Learn how to effectively use a public toilet in 7 easy steps

I feel like this post could be geared toward toddlers, but I’m really speaking about normal, human adults who apparently can’t function in public restrooms. At this point, some of you people need help, so let’s get started on some ground rules for bathroom-time.

  1. Give others space to relieve themselves in peace. If you’re walking into a public restroom that offers more than two stall options — let’s say, eight stalls — be sure to pick a stall that’s not next to feet. If a door is closed and you can see or sense feet, that means a human is in that stall and looking for some private time. And, you see, private time is not buddy-making time. If you need help making friends, I am happy to assist.
  2. If you decide to apply your makeup or re-apply your makeup in a work bathroom but notice that there’s only one other person in the bathroom (again: you can tell by feet), maybe don’t take forever and a day to adjust your eyes. Dear god, awkward.
  3. If you refuse to use a seat cover or place toilet paper on the seat — and therefore squat — be sure to check the seat for anything you may have left behind before exiting the stall. Remember, other people at work or in the public will use that toilet too. Expecting someone else to clean up your mess is rude and gross.
  4. Do not make chit-chat at the sinks unless you’re already friendly with the people at the sinks. If I’m washing my hands, chances are I’m not washing my hands to make friends. So sorry.
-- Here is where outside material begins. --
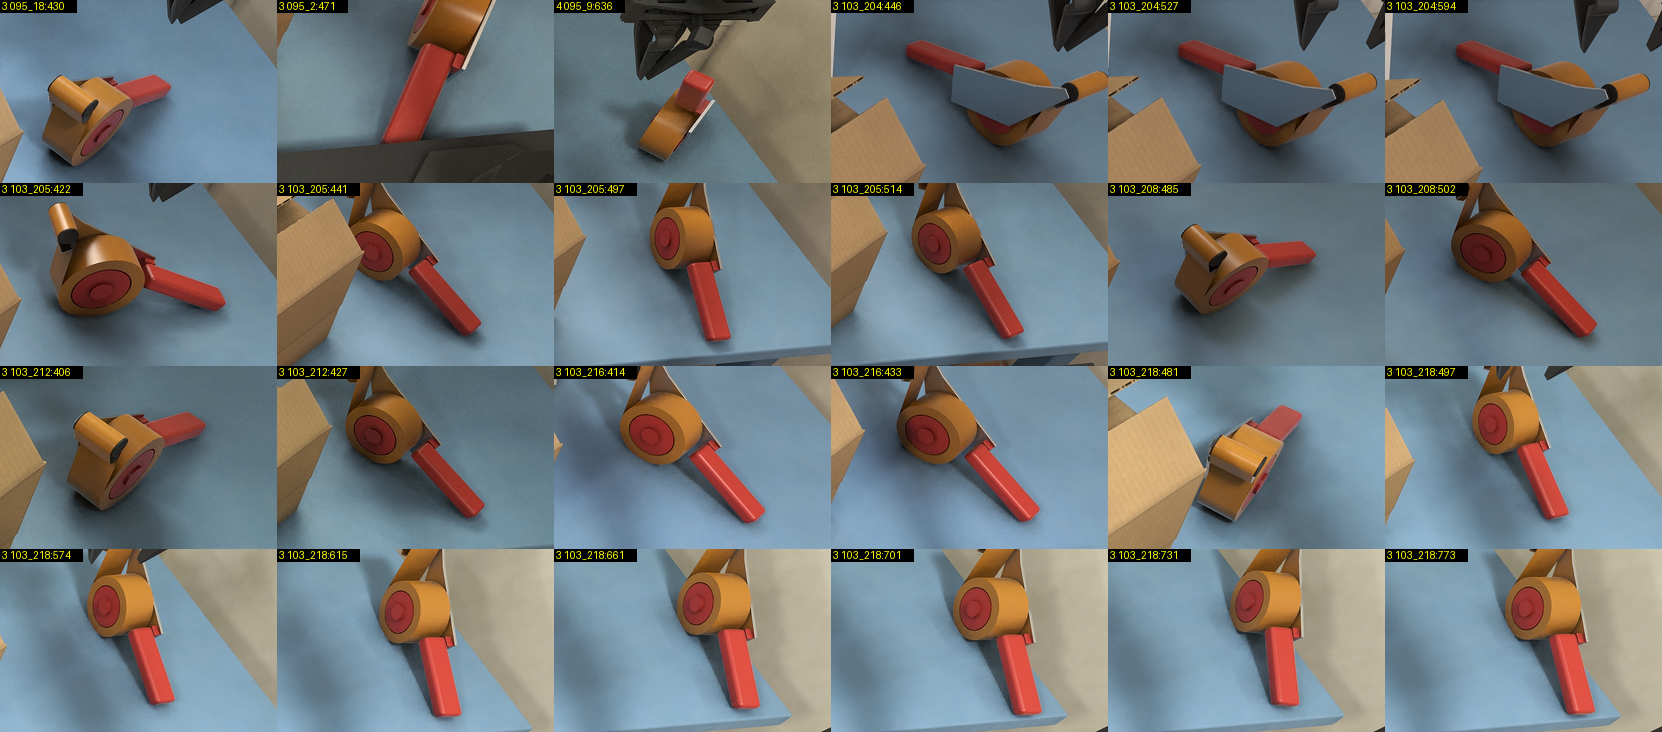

  5. Do not chit-chat with your buddies for eons at the sinks when people are using the facilities. It’s also awkward and no one wants to hear your gossip and/or voice.
  6. Please know that your stall of choice is not soundproof. When you make weird noises and sigh to yourself, other bathroom patrons can hear you loud and clear. And no one wants to listen to someone sighing away in a stall. It’s weird.
  7. You’re an awful person if you walk out without washing your hands or using hand sanitizer, or both. There’s no nicer way to phrase that sentiment. I am always sick. If you cough in my direction, give me a few days and I’ll be hacking away at my desk. If you sneeze toward me without covering your face, please know that I have already tweeted three times about how much I hate you. If you don’t wash your hands after handling public stalls and all the germs that come along with them, though, you’re just absurdly terrible.